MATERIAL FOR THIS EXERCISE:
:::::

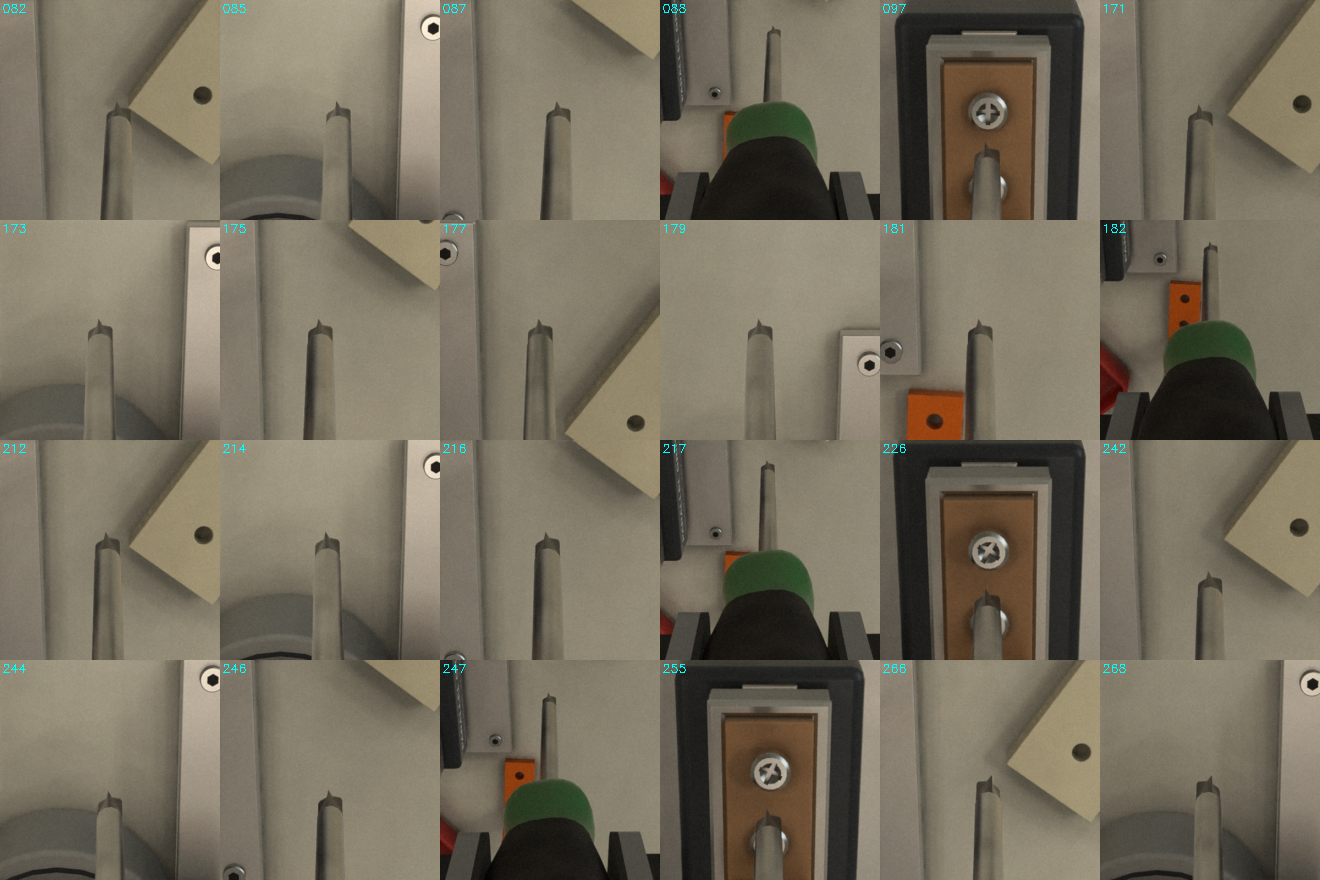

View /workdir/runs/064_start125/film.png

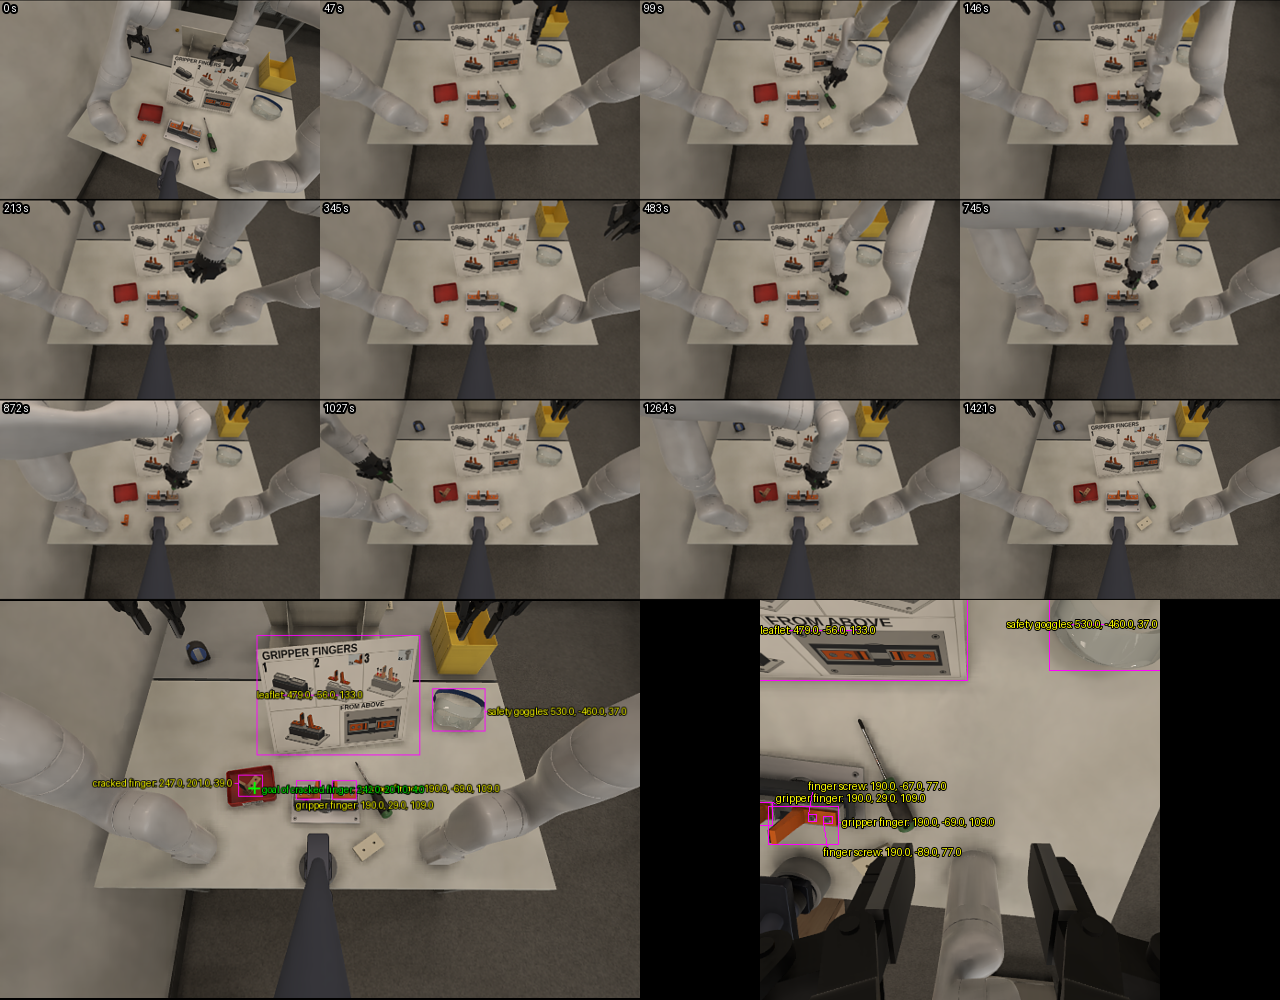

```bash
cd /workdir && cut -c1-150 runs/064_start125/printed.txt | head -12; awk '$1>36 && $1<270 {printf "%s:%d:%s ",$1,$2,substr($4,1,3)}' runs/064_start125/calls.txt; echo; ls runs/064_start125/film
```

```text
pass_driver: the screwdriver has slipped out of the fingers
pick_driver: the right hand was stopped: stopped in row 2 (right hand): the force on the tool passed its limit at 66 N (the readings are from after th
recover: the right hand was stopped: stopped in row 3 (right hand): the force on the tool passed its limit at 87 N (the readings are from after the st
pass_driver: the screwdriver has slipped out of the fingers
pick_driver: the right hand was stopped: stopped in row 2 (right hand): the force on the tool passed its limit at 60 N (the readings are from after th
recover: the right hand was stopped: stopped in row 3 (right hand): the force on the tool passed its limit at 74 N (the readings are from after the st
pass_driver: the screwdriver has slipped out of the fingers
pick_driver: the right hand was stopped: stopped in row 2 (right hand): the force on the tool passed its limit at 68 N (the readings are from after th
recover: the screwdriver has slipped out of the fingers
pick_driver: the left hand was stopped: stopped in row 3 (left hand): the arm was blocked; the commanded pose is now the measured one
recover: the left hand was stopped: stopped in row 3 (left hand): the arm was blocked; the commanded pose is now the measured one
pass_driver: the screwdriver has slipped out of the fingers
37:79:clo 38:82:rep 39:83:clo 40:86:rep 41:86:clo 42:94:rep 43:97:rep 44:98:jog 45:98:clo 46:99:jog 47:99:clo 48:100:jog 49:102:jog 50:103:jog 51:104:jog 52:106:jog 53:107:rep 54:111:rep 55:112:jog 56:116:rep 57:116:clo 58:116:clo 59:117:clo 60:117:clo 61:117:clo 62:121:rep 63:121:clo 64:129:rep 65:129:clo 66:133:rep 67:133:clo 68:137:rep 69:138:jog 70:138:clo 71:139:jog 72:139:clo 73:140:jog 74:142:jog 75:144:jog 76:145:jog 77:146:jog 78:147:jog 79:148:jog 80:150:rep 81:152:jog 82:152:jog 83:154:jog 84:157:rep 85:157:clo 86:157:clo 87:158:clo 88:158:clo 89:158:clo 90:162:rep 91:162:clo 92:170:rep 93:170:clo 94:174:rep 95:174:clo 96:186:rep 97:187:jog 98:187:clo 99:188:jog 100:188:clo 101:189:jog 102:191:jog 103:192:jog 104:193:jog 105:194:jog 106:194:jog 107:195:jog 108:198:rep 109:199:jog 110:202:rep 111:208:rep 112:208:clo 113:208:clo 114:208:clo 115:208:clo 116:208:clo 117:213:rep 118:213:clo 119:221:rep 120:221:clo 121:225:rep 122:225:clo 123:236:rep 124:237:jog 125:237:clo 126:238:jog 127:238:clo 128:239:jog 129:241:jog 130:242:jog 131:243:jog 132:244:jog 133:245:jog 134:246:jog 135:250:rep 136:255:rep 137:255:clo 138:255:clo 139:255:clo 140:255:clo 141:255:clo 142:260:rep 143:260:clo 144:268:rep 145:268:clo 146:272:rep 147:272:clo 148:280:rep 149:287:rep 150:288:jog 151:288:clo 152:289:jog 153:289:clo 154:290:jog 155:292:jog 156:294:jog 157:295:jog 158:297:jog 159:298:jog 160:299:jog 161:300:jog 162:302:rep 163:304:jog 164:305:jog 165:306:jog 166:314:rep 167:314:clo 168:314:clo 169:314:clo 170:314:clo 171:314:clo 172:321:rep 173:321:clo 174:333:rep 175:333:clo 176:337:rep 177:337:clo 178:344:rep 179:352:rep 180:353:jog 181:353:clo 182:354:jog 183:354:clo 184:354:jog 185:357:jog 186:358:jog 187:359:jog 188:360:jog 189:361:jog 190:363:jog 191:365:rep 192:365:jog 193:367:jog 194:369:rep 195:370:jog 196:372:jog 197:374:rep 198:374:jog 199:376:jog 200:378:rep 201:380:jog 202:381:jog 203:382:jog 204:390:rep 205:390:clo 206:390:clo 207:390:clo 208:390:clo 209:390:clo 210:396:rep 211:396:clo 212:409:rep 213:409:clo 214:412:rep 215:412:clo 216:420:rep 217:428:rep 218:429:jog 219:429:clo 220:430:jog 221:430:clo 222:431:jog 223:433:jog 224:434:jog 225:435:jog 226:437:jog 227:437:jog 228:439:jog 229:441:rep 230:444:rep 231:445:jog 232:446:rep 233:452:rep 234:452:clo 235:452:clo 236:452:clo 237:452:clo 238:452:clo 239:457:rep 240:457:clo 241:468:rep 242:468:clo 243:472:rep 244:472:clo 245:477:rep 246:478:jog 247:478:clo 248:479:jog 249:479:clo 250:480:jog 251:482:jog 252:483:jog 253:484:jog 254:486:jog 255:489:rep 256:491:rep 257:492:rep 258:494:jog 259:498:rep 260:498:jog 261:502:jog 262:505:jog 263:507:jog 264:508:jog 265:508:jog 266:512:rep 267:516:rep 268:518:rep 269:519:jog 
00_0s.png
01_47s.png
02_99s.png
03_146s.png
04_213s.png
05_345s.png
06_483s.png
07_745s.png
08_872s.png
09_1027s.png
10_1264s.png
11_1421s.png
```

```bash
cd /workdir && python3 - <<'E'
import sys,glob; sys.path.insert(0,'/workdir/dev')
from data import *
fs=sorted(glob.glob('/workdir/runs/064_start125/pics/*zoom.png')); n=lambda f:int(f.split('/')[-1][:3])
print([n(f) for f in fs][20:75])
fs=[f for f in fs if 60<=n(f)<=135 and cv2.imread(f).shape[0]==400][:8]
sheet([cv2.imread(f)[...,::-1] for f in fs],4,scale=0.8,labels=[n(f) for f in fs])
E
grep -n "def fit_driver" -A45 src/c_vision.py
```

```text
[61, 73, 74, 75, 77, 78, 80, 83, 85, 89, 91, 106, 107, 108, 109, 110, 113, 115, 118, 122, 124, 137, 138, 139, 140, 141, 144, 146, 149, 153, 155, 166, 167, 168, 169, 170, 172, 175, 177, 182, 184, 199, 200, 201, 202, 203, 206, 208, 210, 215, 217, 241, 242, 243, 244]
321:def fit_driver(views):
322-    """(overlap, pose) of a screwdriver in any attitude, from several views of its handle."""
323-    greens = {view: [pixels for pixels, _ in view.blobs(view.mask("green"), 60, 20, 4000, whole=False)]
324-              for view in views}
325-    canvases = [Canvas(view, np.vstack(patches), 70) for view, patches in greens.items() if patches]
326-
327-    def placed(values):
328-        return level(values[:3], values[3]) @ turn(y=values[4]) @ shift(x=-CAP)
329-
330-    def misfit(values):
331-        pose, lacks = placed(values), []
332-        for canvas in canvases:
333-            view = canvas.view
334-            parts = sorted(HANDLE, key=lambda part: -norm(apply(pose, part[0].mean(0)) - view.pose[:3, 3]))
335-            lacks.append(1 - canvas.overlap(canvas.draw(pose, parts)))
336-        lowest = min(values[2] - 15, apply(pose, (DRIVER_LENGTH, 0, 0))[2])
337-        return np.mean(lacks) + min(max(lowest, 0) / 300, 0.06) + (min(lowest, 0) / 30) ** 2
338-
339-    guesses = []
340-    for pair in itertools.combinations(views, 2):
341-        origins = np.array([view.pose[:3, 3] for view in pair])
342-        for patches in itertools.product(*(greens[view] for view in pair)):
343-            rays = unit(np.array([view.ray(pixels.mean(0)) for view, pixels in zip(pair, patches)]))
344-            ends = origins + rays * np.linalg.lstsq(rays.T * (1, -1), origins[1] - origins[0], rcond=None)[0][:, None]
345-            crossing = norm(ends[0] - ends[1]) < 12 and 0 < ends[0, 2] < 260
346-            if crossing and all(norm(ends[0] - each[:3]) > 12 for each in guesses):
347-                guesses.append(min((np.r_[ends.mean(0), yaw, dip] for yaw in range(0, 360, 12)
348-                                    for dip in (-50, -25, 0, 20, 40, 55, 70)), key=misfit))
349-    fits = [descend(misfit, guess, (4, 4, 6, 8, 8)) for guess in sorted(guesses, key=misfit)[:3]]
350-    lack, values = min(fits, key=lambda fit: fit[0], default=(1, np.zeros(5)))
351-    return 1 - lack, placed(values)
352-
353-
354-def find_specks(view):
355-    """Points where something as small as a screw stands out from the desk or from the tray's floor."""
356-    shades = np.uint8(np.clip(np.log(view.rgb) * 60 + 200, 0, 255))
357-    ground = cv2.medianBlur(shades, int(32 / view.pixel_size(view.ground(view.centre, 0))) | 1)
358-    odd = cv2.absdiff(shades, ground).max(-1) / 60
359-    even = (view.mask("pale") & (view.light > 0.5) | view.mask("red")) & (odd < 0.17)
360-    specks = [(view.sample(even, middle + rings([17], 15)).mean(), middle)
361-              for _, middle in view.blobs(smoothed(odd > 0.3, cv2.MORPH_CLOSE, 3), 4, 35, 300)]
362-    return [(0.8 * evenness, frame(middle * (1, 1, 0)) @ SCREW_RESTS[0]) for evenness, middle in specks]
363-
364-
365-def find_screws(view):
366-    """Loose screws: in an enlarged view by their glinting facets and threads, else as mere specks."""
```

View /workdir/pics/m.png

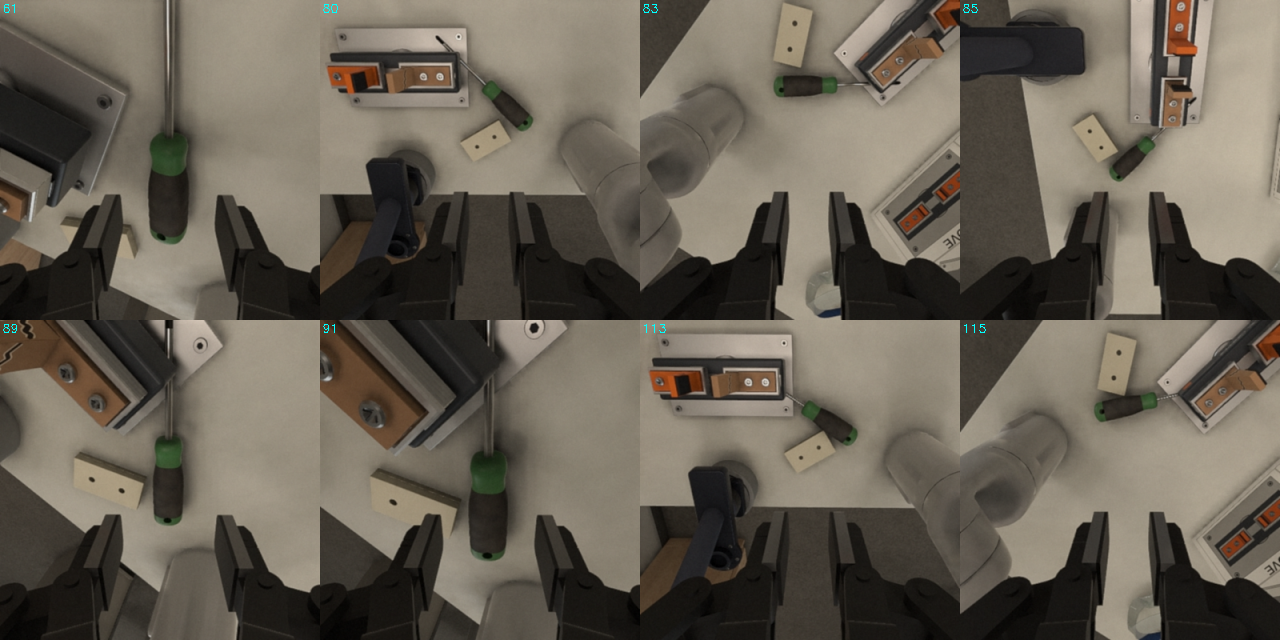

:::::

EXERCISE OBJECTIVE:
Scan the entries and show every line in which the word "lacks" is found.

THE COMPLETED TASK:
331-        pose, lacks = placed(values), []
335-            lacks.append(1 - canvas.overlap(canvas.draw(pose, parts)))
337-        return np.mean(lacks) + min(max(lowest, 0) / 300, 0.06) + (min(lowest, 0) / 30) ** 2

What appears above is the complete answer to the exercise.